Northern Ireland and Ireland: A family road trip in a motorhome

Repetition can be hard to tolerate at any time but it's especially grinding when the thing being repeated is a quote from a film as woeful as Love Actually.

"We hate you, Uncle Jamie," say my three cousins in unison, dissolving in laughter at my continued indignation. I'm looking after Isabel, 16, Noah, 14, and Megan, 9, and now that we're a few days into our week-long motorhome adventure in Northern Ireland and the Republic, they evidently feel relaxed enough to tease me.

"I'm not even your uncle," I mutter as we make our way to the new Dark Hedges Experience, half an hour east of Coleraine. Before it lost several plots, Game of Thrones  drove thousands of visitors from all over the world to this strange tunnel of centuries oldbeech trees, despite it only appearing briefly on screen in one of the early seasons. The kids are too young to have seen GOT but between our great guide and the visual oddity of the trees, they seem fully engaged.

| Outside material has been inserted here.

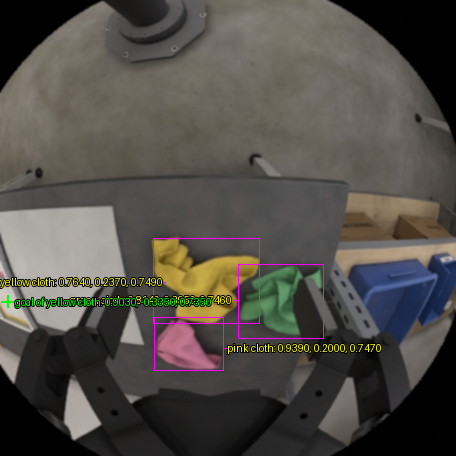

If Game of Thrones can be at least partially credited with the recent boom in Northern Irish tourism, our next stop has been pulling in punters for centuries. Rather than simply drive to the Giant's Causeway car park with our Swift Escape 695, we head to the ruins of Dunseverick Castle, then walk eight kilometres along a clifftop path to the famous basalt columns.

Guaranteed sunshine should never be part of your planning in the British Isles, but we are unbelievably lucky today and every day of the trip. The drama of the coast is revealed for 100 kilometres or more in every direction, the shimmering Atlantic slipping in between the satisfyingly craggy coasts of Northern Ireland and Scotland.

A few hours, dozens of photos and all of the snacks later, we're bussing our way back to the motorhome, after which we'll head to Drumaheglis Marina and Caravan Park to park up for the night. Our trip has been arranged by the Caravan and Motorhome Club, which has booked us into these camps where we can use power and top up our water. I manage to convince the kids that it's better to use the site's shower and, more importantly, its toilets, too.

As the trip progresses, the kids may have taken to teasing me, but I realised that at their age, they can also be cajoled into helping with the chores. After this epiphany, my life gets considerably easier. I take charge of the cooking, but threaten to cut off their food supply if they don't do any washing up which proves a successful tactic.

Each person gets a daily duty, with Megan proving to be particularly adept at filling the water and Noah specialising in setting the dinner table. To my embarrassment, Isabel has to step in when I struggle to put a cover on my own duvet.

As times goes by we get better at these little routines needed for a successful life on the road. The space saving tricks inside the motorhome often seem ingenious, but four people in one vehicle is a lot and the week starts with bumped heads and bashed shins, before it becomes a slicker, less painful experience for all of us.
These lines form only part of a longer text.